Pair Trading with Century Pacific and Bank of the

The main advantage of trading using opposite Century Pacific and Bank of the positions is that it hedges away some unsystematic risk. Because of two separate transactions, even if Century Pacific position performs unexpectedly, Bank of the can make up some of the losses. Pair trading also minimizes risk from directional movements in the market. For example, if an entire industry or sector drops because of unexpected headlines, the short position in Bank of the will offset losses from the drop in Bank of the's long position.

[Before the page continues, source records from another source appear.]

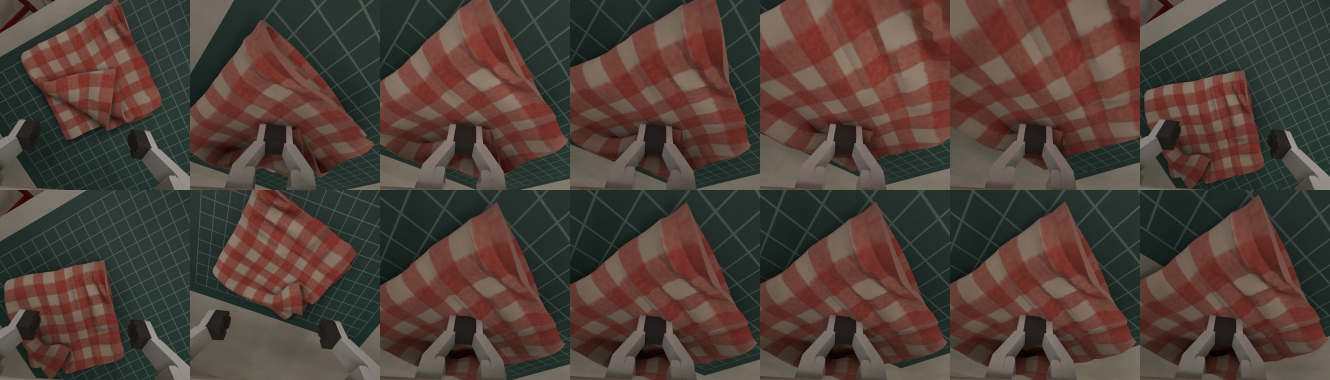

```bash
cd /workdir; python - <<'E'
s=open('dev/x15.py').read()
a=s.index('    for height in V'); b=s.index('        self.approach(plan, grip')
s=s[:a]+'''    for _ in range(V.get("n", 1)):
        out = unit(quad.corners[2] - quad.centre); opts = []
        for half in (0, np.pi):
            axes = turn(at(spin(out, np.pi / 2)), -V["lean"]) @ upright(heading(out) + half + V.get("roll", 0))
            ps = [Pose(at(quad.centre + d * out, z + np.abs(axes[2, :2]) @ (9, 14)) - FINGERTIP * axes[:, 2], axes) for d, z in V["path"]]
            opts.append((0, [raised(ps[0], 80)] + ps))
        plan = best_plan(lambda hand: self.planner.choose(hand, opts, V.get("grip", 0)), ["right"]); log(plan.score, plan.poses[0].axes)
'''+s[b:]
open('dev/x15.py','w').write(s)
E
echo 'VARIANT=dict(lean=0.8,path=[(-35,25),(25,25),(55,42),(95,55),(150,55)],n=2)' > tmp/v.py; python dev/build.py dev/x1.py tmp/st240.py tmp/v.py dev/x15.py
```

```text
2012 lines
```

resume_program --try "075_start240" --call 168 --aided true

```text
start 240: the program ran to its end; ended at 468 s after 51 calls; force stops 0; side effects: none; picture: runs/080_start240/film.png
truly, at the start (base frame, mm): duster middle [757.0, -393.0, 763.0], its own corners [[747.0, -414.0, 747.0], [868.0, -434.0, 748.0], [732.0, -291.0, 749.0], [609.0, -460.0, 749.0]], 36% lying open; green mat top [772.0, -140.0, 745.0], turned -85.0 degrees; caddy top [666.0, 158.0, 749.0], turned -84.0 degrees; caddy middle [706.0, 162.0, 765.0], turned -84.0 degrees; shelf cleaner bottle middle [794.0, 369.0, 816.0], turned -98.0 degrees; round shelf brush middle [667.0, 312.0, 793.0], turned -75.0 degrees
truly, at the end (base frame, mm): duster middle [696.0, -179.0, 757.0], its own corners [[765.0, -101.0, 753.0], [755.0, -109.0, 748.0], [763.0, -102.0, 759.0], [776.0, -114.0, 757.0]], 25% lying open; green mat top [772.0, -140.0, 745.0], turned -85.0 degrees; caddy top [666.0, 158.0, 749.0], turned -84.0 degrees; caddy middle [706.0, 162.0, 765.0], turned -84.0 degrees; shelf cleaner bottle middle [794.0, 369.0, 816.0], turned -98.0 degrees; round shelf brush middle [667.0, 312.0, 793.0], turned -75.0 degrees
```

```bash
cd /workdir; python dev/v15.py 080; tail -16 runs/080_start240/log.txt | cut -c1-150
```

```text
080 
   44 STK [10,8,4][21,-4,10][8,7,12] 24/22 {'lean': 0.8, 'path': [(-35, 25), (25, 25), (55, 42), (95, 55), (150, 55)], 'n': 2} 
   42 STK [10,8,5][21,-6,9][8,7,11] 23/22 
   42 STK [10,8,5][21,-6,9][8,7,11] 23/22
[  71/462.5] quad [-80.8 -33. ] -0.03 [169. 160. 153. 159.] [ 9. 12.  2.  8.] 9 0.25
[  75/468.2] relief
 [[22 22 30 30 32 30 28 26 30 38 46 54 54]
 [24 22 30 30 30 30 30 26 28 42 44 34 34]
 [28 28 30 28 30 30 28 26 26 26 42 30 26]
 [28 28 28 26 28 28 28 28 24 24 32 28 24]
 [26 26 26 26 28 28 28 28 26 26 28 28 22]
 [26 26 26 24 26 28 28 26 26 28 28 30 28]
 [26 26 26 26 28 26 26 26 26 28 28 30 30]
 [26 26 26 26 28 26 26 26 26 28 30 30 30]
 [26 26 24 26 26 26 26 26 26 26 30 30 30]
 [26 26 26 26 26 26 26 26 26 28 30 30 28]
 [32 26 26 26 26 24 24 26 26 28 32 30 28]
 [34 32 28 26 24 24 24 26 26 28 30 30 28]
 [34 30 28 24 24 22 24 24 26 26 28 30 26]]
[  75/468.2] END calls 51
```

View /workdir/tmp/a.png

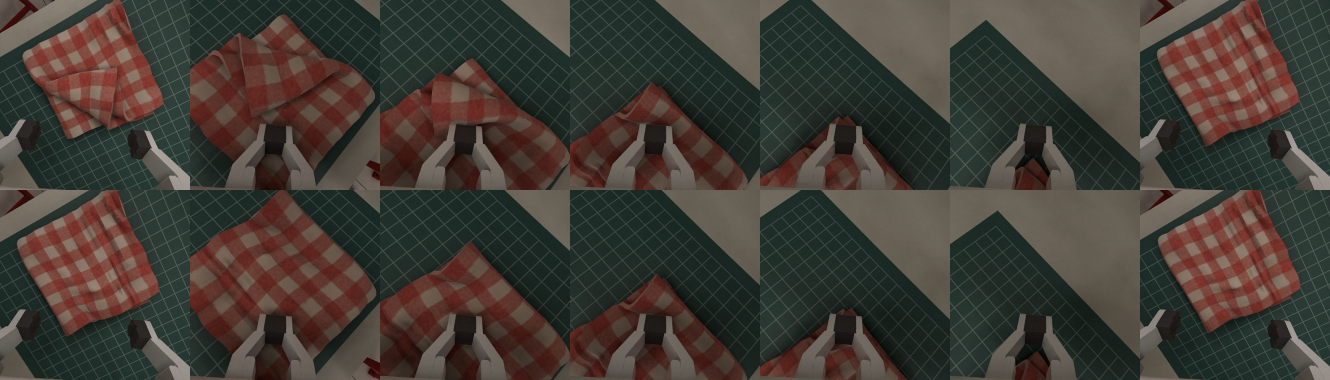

The idea behind Century Pacific Food and Bank of the pairs trading is to make the combined position market-neutral, meaning the overall market's direction will not affect its win or loss (or potential downside or upside). This can be achieved by designing a pairs trade with two highly correlated stocks or equities that operate in a similar space or sector, making it possible to obtain profits through simple and relatively low-risk investment.
Check out your portfolio center.
Note that this page's information should be used as a complementary analysis to find the right mix of equity instruments to add to your existing portfolios or create a brand new portfolio. You can also try the ETF Categories module to list of ETF categories grouped based on various criteria, such as the investment strategy or type of investments.